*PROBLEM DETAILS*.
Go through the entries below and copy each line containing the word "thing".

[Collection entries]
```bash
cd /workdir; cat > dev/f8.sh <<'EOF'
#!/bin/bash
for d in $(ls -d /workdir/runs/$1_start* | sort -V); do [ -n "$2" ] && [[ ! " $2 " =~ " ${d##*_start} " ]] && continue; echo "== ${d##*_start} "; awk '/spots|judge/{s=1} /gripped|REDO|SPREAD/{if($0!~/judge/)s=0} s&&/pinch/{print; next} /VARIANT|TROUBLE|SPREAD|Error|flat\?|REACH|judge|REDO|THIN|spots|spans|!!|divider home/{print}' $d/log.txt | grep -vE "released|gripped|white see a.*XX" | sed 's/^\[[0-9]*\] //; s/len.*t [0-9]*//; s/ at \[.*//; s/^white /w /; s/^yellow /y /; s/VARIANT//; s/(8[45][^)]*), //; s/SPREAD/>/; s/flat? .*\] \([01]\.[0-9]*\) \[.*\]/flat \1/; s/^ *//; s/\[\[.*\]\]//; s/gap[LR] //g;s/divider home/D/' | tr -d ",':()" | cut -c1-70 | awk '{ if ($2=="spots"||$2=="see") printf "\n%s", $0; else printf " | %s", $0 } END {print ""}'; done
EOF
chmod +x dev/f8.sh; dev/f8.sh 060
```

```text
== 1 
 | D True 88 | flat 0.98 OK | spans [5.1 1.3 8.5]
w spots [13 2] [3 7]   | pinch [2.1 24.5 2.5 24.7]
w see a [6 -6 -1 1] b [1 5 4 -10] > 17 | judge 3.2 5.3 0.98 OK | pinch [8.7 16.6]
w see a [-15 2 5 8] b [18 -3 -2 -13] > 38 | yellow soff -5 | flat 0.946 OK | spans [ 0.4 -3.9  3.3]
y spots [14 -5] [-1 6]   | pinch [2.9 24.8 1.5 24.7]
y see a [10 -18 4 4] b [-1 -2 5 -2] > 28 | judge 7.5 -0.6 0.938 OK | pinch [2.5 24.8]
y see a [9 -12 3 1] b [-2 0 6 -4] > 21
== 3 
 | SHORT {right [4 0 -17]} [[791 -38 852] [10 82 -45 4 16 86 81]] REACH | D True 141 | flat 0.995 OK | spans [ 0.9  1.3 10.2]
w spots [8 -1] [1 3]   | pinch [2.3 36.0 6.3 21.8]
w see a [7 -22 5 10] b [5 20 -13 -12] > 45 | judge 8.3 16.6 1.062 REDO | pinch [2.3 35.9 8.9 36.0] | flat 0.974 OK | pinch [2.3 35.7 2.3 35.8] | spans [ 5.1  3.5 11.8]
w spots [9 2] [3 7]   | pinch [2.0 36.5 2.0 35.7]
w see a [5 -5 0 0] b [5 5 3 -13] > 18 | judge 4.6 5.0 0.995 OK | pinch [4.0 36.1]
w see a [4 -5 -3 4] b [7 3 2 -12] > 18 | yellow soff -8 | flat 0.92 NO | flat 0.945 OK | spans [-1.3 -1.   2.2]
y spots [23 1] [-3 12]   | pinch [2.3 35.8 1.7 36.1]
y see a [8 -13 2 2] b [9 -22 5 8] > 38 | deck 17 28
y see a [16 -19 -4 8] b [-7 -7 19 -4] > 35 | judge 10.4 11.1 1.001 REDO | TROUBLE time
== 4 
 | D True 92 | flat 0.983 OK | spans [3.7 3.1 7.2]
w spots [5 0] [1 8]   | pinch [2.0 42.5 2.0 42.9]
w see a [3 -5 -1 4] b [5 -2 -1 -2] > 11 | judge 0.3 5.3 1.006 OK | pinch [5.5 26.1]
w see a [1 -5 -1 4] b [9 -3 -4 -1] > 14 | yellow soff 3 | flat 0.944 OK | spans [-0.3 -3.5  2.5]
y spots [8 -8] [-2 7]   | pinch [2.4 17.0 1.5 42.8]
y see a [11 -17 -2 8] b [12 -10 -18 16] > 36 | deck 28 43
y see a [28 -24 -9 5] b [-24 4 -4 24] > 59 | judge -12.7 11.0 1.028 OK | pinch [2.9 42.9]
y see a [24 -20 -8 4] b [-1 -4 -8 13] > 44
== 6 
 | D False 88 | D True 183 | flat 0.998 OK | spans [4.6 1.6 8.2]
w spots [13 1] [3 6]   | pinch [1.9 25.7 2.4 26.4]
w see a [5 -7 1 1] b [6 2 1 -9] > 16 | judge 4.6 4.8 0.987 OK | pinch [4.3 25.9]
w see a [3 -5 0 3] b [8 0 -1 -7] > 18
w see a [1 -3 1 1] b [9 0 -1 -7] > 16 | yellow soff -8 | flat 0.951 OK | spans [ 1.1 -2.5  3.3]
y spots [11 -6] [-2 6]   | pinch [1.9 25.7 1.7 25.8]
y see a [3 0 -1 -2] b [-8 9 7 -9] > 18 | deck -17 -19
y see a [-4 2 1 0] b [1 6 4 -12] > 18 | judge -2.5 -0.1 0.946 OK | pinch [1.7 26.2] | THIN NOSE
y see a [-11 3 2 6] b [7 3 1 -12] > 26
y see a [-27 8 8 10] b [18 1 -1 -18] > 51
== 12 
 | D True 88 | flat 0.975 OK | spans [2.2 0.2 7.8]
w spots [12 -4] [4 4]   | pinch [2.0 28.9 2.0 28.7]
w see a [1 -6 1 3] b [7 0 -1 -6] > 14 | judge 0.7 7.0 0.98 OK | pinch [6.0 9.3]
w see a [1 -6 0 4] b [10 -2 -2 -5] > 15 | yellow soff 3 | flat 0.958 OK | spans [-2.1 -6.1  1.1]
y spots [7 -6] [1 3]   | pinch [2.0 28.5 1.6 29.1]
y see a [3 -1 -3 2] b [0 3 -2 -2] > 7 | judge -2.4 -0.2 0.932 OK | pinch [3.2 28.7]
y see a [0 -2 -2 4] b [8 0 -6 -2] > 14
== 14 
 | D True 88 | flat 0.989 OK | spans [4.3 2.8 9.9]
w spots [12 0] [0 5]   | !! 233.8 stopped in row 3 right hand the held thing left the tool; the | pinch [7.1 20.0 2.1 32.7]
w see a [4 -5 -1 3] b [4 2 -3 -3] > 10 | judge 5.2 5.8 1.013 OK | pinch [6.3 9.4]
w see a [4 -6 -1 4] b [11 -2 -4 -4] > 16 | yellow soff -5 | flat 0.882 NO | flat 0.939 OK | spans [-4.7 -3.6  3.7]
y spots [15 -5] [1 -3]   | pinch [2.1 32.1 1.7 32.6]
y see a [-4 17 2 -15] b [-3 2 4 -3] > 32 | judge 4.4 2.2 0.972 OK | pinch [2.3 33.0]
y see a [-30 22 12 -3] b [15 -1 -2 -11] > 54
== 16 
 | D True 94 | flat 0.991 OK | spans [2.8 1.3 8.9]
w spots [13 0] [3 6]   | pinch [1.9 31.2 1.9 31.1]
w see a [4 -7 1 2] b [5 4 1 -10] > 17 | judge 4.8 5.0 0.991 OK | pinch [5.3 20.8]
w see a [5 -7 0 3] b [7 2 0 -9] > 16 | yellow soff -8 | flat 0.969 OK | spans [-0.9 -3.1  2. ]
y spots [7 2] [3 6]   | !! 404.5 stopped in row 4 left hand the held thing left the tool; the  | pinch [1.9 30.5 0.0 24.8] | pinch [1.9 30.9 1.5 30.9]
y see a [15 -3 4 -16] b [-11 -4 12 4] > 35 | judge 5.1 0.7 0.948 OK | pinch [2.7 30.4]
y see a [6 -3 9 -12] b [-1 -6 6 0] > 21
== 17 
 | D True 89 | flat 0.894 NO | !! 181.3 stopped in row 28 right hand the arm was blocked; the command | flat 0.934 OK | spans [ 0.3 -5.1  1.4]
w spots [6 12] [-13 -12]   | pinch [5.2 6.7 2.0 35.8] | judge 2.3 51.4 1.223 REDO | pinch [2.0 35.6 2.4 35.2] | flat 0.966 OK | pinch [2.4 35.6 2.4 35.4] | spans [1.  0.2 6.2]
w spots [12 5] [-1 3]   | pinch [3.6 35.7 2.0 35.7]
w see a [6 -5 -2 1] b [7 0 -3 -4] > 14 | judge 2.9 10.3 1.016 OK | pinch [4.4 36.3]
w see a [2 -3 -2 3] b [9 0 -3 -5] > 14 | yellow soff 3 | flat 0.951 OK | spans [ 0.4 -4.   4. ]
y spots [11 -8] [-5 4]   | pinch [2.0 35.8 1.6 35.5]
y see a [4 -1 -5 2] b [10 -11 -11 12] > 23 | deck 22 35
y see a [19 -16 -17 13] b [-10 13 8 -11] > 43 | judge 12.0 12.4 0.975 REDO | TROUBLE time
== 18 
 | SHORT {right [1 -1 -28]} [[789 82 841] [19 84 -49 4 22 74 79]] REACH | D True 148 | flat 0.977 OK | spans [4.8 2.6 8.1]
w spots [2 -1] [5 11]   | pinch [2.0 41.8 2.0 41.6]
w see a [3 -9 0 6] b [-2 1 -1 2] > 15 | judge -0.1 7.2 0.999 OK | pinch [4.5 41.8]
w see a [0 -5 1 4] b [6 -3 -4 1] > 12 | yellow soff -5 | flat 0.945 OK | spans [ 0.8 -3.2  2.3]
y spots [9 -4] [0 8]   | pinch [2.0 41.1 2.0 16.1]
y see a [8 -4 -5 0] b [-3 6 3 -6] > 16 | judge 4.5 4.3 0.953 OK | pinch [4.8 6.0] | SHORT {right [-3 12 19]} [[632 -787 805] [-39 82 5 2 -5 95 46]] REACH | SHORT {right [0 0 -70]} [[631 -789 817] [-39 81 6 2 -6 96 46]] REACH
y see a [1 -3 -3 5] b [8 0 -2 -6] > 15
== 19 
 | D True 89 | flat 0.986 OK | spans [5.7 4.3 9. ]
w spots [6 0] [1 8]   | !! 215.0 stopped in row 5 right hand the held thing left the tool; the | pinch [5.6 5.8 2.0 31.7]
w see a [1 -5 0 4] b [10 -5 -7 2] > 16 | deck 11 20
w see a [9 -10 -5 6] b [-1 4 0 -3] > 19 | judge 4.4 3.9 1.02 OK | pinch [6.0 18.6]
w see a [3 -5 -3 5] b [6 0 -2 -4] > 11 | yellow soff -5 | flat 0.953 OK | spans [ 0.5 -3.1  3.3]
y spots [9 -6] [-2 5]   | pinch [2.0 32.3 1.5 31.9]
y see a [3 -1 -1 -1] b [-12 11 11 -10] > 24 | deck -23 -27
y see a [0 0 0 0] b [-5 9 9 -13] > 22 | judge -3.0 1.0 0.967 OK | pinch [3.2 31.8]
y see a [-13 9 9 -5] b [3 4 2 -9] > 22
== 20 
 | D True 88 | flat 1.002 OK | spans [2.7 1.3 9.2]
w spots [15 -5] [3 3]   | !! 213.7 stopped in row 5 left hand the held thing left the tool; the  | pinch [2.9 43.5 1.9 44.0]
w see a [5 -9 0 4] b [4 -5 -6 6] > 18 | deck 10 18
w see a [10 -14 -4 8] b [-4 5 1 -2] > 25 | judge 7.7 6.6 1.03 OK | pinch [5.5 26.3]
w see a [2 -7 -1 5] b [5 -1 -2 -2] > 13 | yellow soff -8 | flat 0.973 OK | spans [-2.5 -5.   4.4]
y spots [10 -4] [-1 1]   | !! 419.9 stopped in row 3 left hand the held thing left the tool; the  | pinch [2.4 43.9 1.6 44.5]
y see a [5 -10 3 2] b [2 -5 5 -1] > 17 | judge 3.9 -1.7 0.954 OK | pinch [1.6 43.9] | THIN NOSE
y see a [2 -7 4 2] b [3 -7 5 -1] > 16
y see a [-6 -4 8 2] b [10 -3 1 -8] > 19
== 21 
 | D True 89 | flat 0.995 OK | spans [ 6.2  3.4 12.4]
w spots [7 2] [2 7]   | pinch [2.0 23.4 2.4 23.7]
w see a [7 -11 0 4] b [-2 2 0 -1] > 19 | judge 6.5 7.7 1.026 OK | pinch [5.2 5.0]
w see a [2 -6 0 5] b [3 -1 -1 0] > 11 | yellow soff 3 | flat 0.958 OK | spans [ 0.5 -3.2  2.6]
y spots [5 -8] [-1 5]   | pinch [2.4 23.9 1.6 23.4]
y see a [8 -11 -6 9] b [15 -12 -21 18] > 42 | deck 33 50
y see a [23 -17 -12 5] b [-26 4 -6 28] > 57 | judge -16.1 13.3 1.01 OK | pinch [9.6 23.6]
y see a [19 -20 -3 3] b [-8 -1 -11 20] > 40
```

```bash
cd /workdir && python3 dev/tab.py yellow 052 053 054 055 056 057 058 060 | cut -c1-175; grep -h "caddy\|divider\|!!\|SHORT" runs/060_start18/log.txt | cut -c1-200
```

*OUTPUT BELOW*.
w spots [12 0] [0 5]   | !! 233.8 stopped in row 3 right hand the held thing left the tool; the | pinch [7.1 20.0 2.1 32.7]
y spots [7 2] [3 6]   | !! 404.5 stopped in row 4 left hand the held thing left the tool; the  | pinch [1.9 30.5 0.0 24.8] | pinch [1.9 30.9 1.5 30.9]
w spots [6 0] [1 8]   | !! 215.0 stopped in row 5 right hand the held thing left the tool; the | pinch [5.6 5.8 2.0 31.7]
w spots [15 -5] [3 3]   | !! 213.7 stopped in row 5 left hand the held thing left the tool; the  | pinch [2.9 43.5 1.9 44.0]
y spots [10 -4] [-1 1]   | !! 419.9 stopped in row 3 left hand the held thing left the tool; the  | pinch [2.4 43.9 1.6 44.5]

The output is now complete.